E. Filosofi Matematika

Berbagai filsuf modern matematika memiliki pandangan yang konsisten dengan beberapa jika tidak semua tesis konstruktivisme sosial. Di sini kita menggambar bersama beberapa titik kontak antara mereka dan konstruktivisme sosial.

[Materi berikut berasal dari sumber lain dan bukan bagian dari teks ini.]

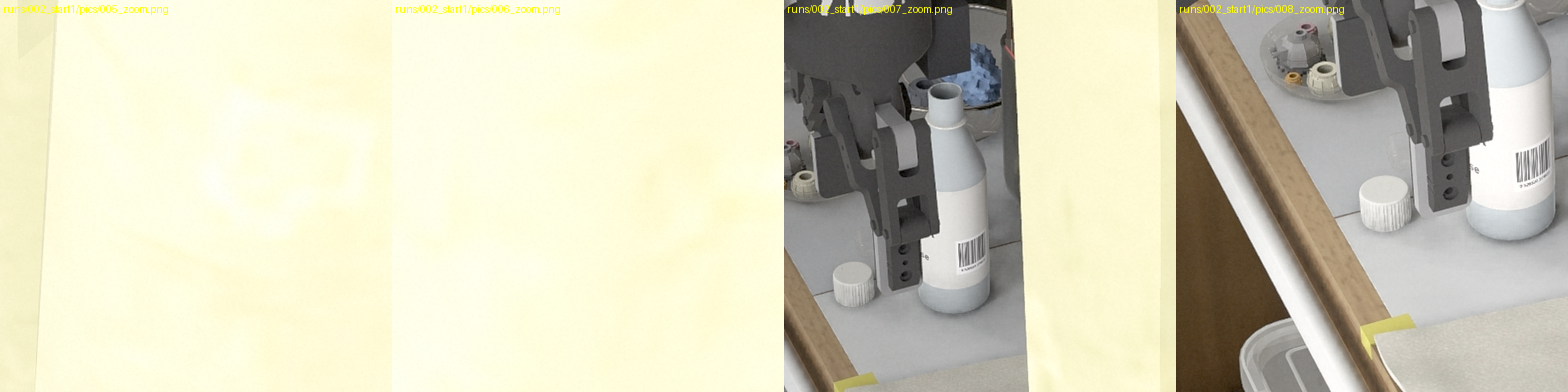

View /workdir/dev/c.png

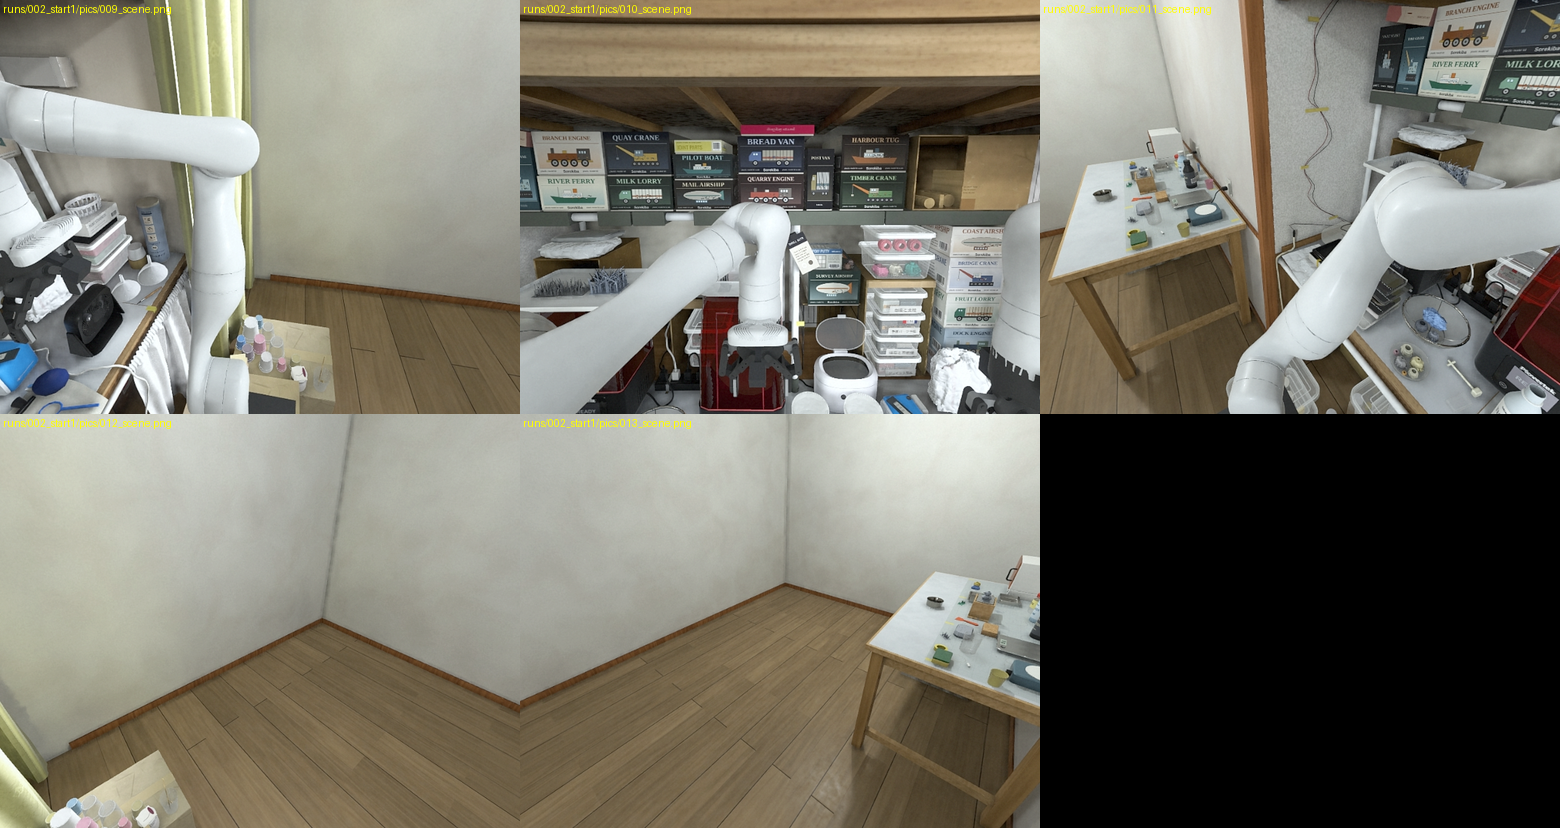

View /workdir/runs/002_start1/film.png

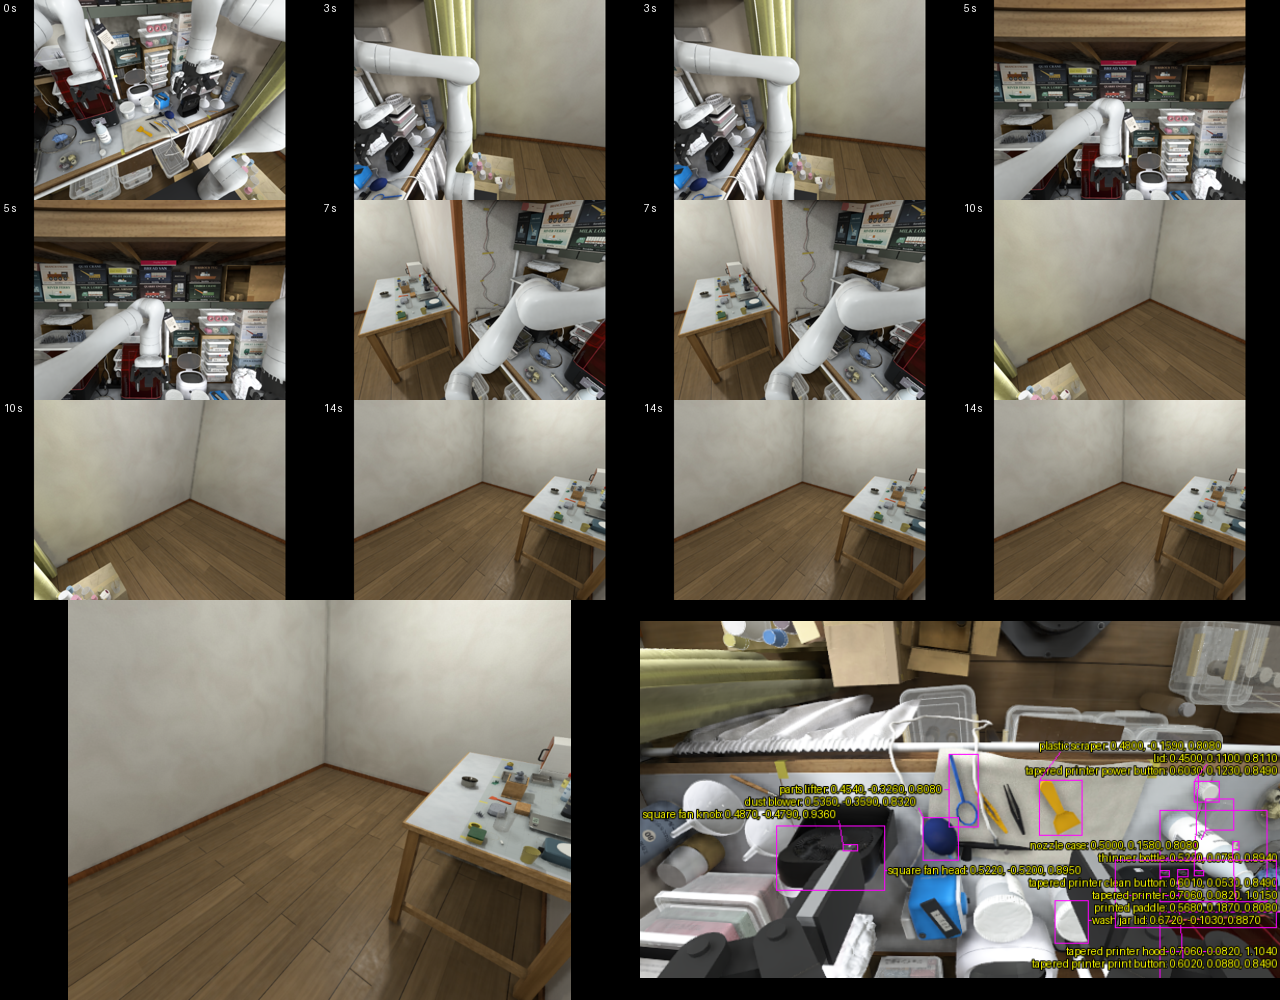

Beberapa filsuf menekankan arti penting sejarah dan aspek empiris dari matematika untuk filsafat. Kitcher (1984) mendirikan sistem mendasarkan pembenaran pengetahuan matematika secara empiris, dengan pembenaran ditransmisikan dari generasi ke generasi oleh komunitas matematika. (Sebuah pembenaran empiris atau kuasi-empiris pengetahuan matematika, menggambarkan pada praktek matematika, juga diadopsi oleh ND Goodman, Wang, P. Davis, Hersh, Wilder, Grabber, Tymoczko (semua dalam Tymoczko, 1986), Tymoczko (1986a), Stolzenberg (1984), MacLane (1981), McCleary dan McKinney (1986), dan Davis (1974) Jadi suatu cara pemindahan dari tampilan aprioristic tradisional atau pembenaran matematika,. seperti yang dianjurkan oleh konstruktivisme sosial, adalah luas. Sejumlah sumbangsi lainnya tesis konstruktivisme sosial yang dianut oleh filsuf matematika. Sudut pandang conventionalist tersirat dalam beberapa karya penulis ini. Mereka yang membuat eksplisit termasuk Stolzenberg (1984), serta Bloor, Quine dan Wittgenstein, dikutip di atas, dan lain-lain disebutkan dalam Bab 2. Selain itu, tesis bahwa obyek matematika adalah abstrak konstruksi diusulkan oleh Davis (1974) dan Machover (1983). Tidak seperti perbandingan satu demi satu, dua filsuf yang telah mengantisipasi banyak filsafat konstruktivis sosial dari matematika adalah Bloor (1973, 1976, 1978, 1983, 1984) dan Tymoczko (1985, 1986, 1986a). Keduanya berpendapat bahwa obyektivitas dalam matematika terbaik dapat dipahami dalam hal penerimaan sosial, dan memanfaatkan karya seminal dari Wittgenstein dan Lakatos. Meskipun paradigma baru belum sepenuhnya diterima, konstruktivisme sosial masih aman dalam perkembangan tradisi kuasi-empiris. Selain ini, beberapa filsuf kontemporer mulai mengusulkan pendekatan serupa dengan filosofi matematika dan koheren dengan konstruktivisme sosial.